Scenario 2: I’m climbing with Mark, our finance man, Mark climbs V9ish like me. I climb a boulder problem first time, I fight hard and get it first try. While basking in glory, Mark glides effortlessly to the top. I didn’t find that one too bad actually, he says, looking surprised after my horror show. This triggers dark, envious thoughts. I invent reasons why he found it easy and I didn’t. I find reasons why I’m tired. I mutter, ‘well you’ve always been good at slopers, I’m rubbish at them. I’m climbing terribly– maybe I’ll wrap up and go home early…. I need to train more/eat less/pull my finger out etc

Scenario 2.2: Mark saunters up a problem that I am working, yep I feel bad about that. OMG, I am rubbish, I’m quitting climbing etc… self-esteem/cliff edge/dive dive dive…

Scenario 3: I climb a boulder problem first time, I fight hard and get it first try. N one’s around, I move on. Nice. Next problem Ged….

Hypothetically, the above takes place in five parallel universes, I climb the same boulder problem in the same style in each universe, but each leads into one of the scenarios above and a very different feeling about my performance based on factors beyond my control. Typically the suggested circuit grade is the classic session killer, normally that it’s harder than you think it should be. Amazingly, very few people complain if they think something is too easy (go figure), but anyway.

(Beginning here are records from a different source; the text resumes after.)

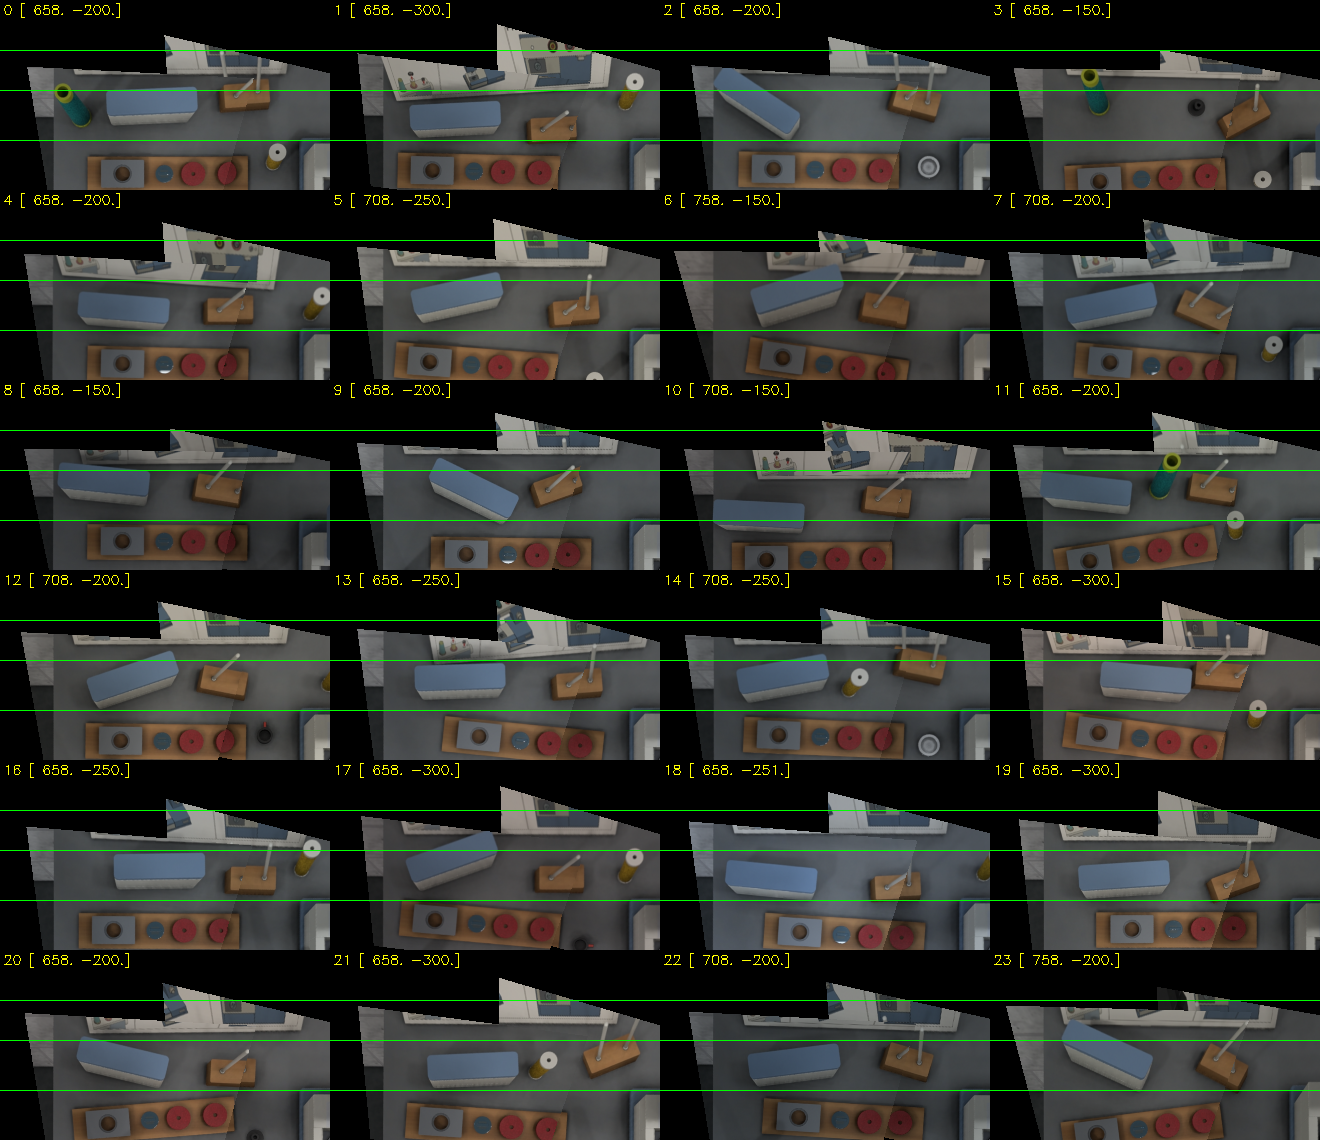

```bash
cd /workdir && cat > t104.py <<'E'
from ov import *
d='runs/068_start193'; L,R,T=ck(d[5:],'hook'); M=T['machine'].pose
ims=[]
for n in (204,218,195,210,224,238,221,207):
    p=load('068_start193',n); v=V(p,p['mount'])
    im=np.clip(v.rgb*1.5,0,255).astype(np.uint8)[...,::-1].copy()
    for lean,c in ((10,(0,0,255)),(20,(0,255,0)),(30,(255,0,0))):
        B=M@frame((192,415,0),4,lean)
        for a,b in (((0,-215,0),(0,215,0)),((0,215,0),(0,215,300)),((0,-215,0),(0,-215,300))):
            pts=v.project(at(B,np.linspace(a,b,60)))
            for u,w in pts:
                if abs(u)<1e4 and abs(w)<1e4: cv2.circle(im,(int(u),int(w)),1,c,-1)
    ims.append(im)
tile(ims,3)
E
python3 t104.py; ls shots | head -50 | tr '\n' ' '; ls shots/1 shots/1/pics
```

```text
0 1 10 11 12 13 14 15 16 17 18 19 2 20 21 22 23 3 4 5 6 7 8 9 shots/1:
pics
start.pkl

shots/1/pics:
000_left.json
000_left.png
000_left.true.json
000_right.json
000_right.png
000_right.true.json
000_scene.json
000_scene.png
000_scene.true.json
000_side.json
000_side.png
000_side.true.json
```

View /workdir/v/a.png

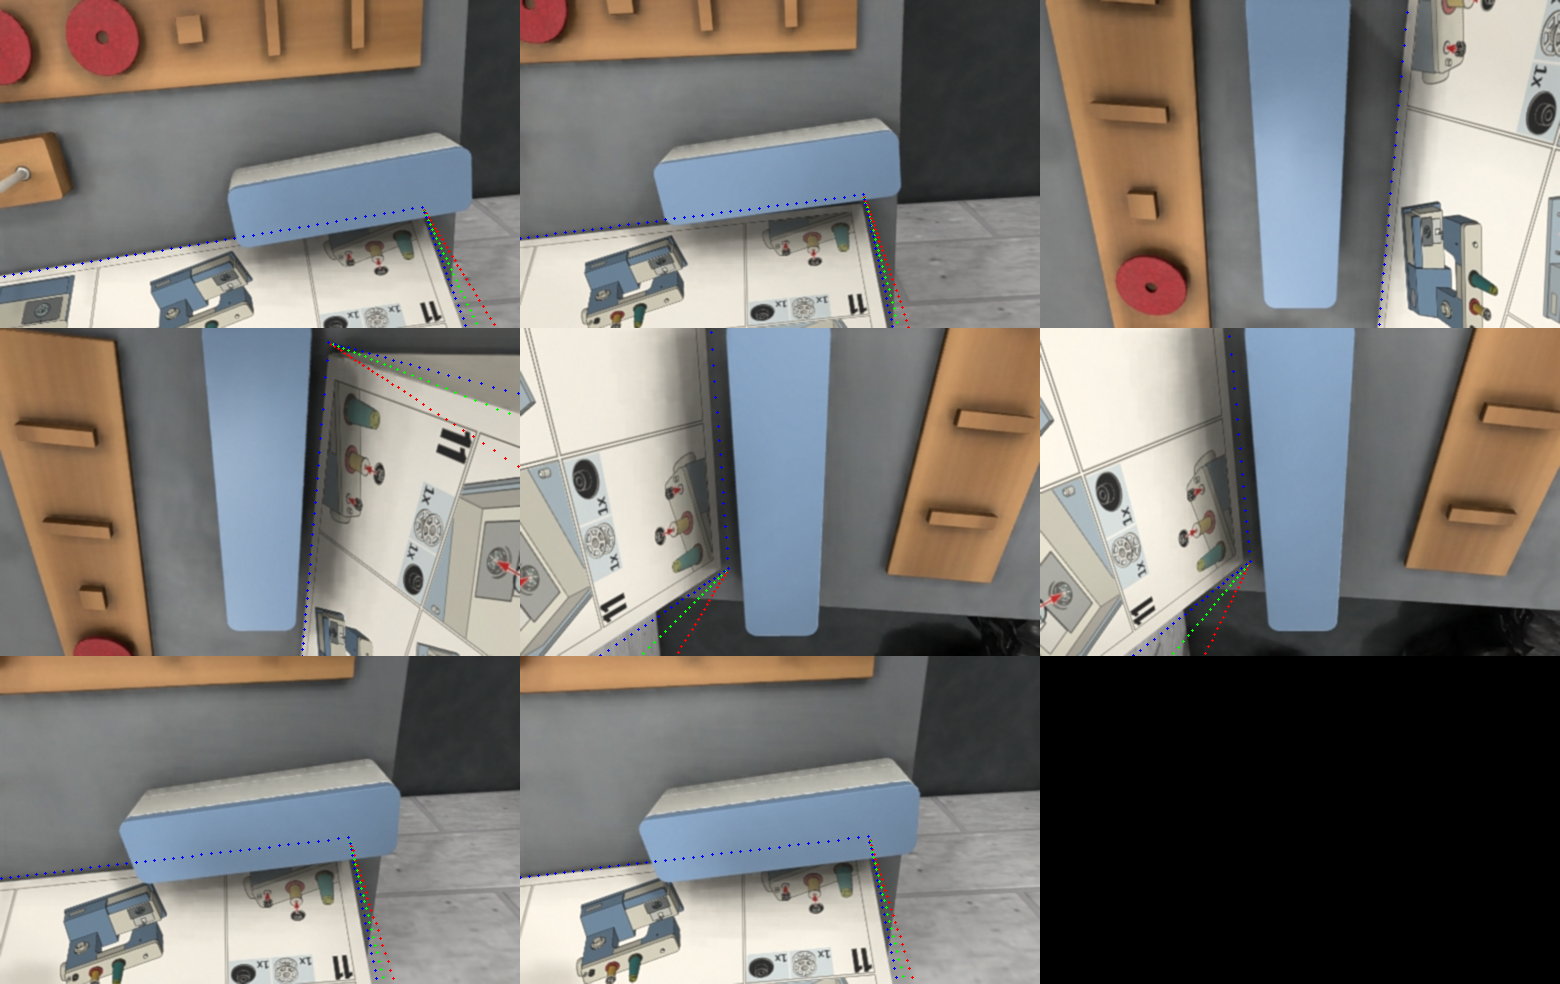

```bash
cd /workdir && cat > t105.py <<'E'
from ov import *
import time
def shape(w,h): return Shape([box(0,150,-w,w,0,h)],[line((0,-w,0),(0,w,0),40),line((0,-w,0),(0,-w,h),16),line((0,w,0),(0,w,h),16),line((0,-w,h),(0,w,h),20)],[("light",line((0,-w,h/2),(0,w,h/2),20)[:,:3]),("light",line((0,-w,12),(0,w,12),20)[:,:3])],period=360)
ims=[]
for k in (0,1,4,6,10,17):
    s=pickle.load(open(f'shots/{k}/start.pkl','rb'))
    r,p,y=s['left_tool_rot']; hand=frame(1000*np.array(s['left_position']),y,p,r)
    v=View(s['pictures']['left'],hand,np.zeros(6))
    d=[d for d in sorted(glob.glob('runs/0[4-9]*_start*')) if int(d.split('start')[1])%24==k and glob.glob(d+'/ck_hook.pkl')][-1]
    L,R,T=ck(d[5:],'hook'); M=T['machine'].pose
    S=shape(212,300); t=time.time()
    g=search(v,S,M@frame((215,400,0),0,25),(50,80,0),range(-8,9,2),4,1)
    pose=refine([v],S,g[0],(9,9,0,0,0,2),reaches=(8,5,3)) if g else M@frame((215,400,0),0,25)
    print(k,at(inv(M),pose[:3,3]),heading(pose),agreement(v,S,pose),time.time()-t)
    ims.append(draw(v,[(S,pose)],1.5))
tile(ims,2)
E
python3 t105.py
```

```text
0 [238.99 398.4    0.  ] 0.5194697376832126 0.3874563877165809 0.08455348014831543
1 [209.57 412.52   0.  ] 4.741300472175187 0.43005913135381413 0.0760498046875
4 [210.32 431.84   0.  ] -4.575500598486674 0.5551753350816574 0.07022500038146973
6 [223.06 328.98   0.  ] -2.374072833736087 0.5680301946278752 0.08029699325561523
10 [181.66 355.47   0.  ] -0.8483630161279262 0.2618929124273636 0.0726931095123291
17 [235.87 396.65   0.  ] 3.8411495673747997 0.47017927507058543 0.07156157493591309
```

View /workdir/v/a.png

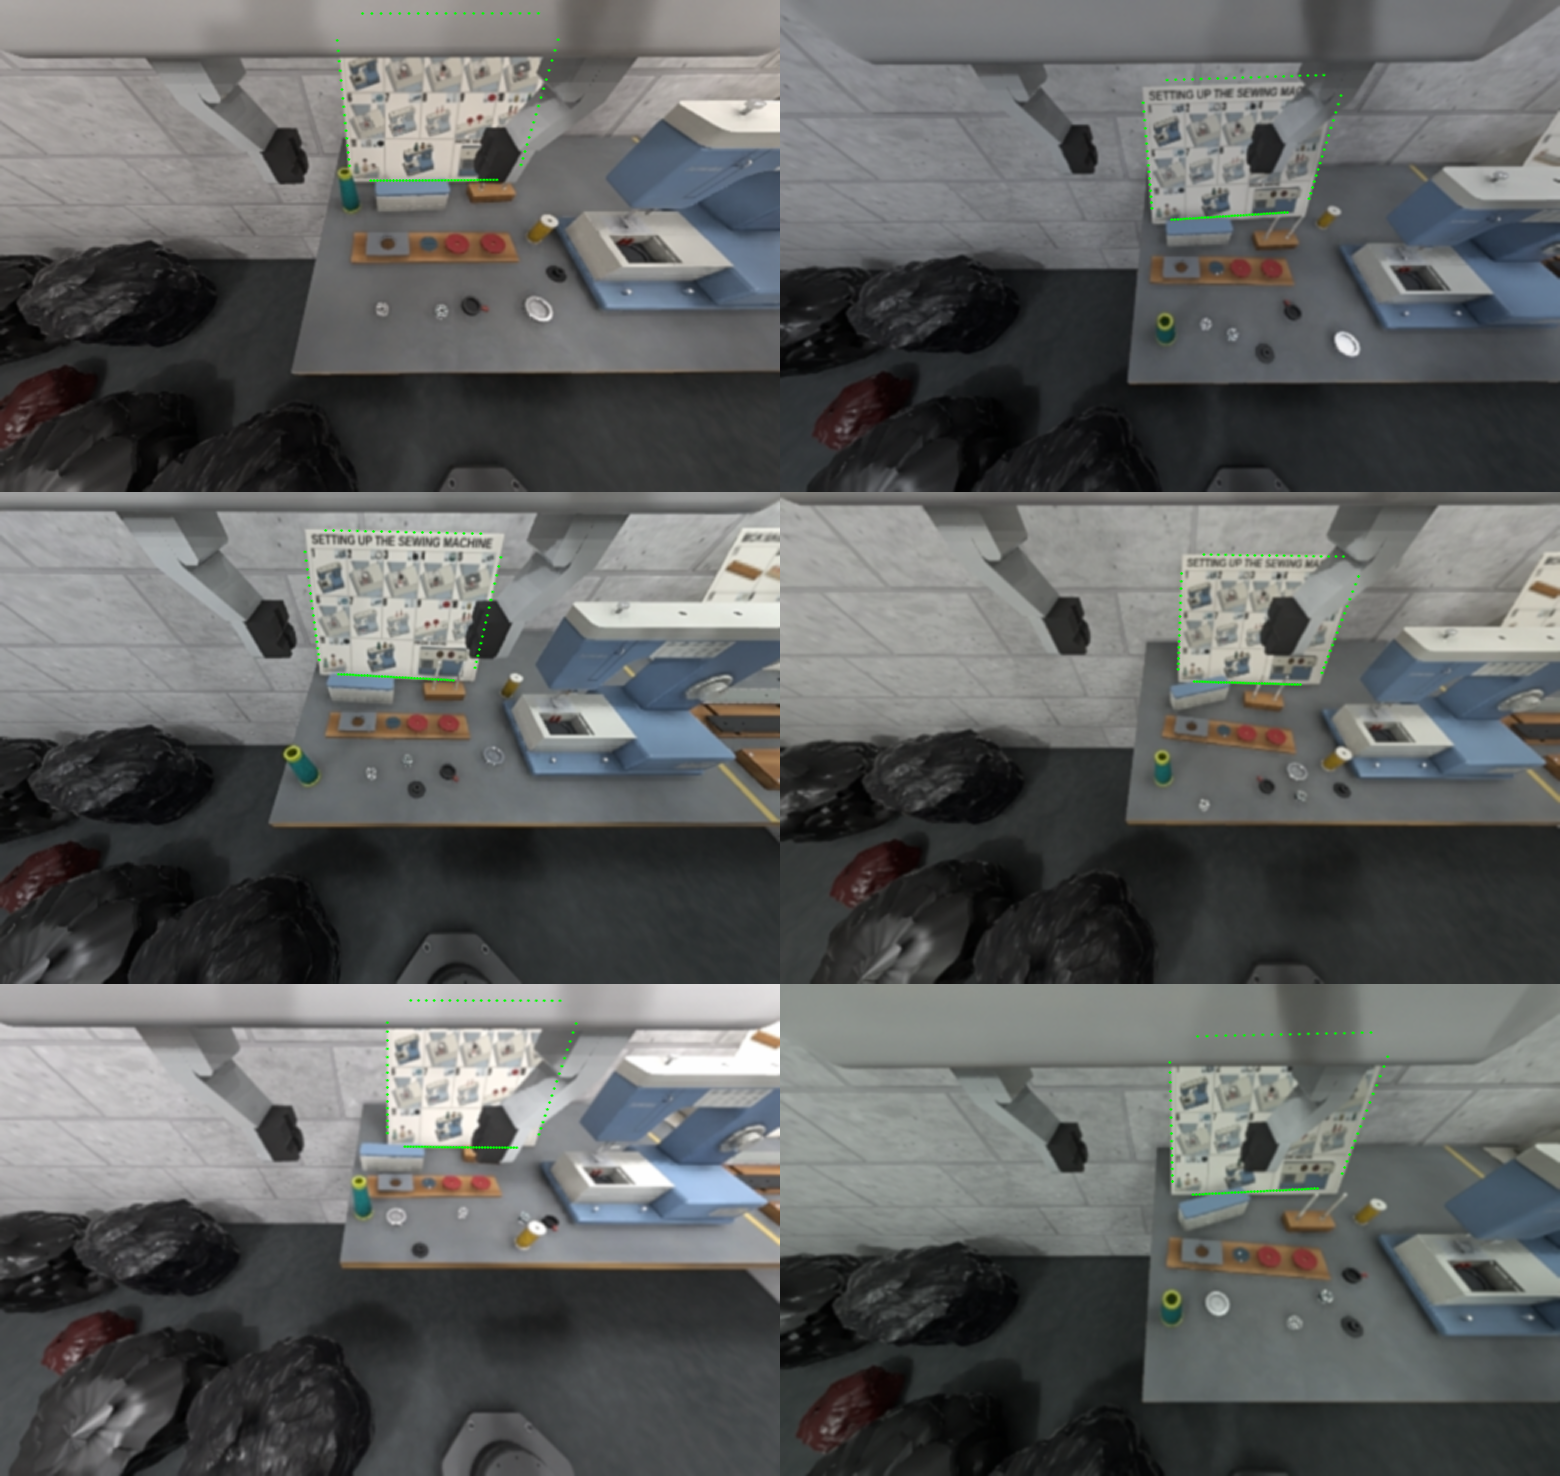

It’s pretty embarrassing admitting the above. It isn’t like I choose these thoughts. But up they pop, like little bubbles in my mind, often with terrible effects on how much I enjoy my session. What’s worse is the occasional mood swings and stupid comments that follow, yeah I didn’t sleep much last night or I’ve climbed too much or not enough. Crazy. Obviously the problem is internal, Mark and Dan are two climbers I respect and learn huge amounts from. So what is the difference? I don’t know to be sure, but I presume that the proximity of Mark to me in terms of ability/time climbing/training/build/height/age, occasionally triggers a very negative self-analysis that totally ignores logic and obvious objective analysis like style of climb, that Mark and I have different preferences/strengths weaknesses and so on.

Obviously I’m going to climb with my friends so, if Mark continues to cruise stuff I can’t do, well, dry your eyes Ged and get on with it. But the real question here is why and how do certain things get under our skin with enough force to inhibit performance? Listen Mark, it’s not you, it’s me. Maybe there are areas of my motivation and self-esteem that I don’t yet understand, invisible mental currents that wield influence over my climbing.

I know I climb my best when I’m happy. I also know that sometimes I get annoyed when I judge my climbing to be poor and struggle to reverse the feeling, my climbing always worsens when this happens, even if the judgement is wrong or unfair. Yet I think I climb for pleasure, for the challenge, for how good it makes me feel, for time shared with others.
The million dollar question is then, can I (we) improve the climbing experience by altering my emotional response to things beyond our control, to stay happy and motivated? I’m working on the answer, but so far my top three for staying positive is:

Forget ‘I did it’ = / ‘I fell off’ = try, be motivated by making progress no matter how tiny.
Never, ever make an excuse for falling off, analyse why it may have happened, but don’t excuse it.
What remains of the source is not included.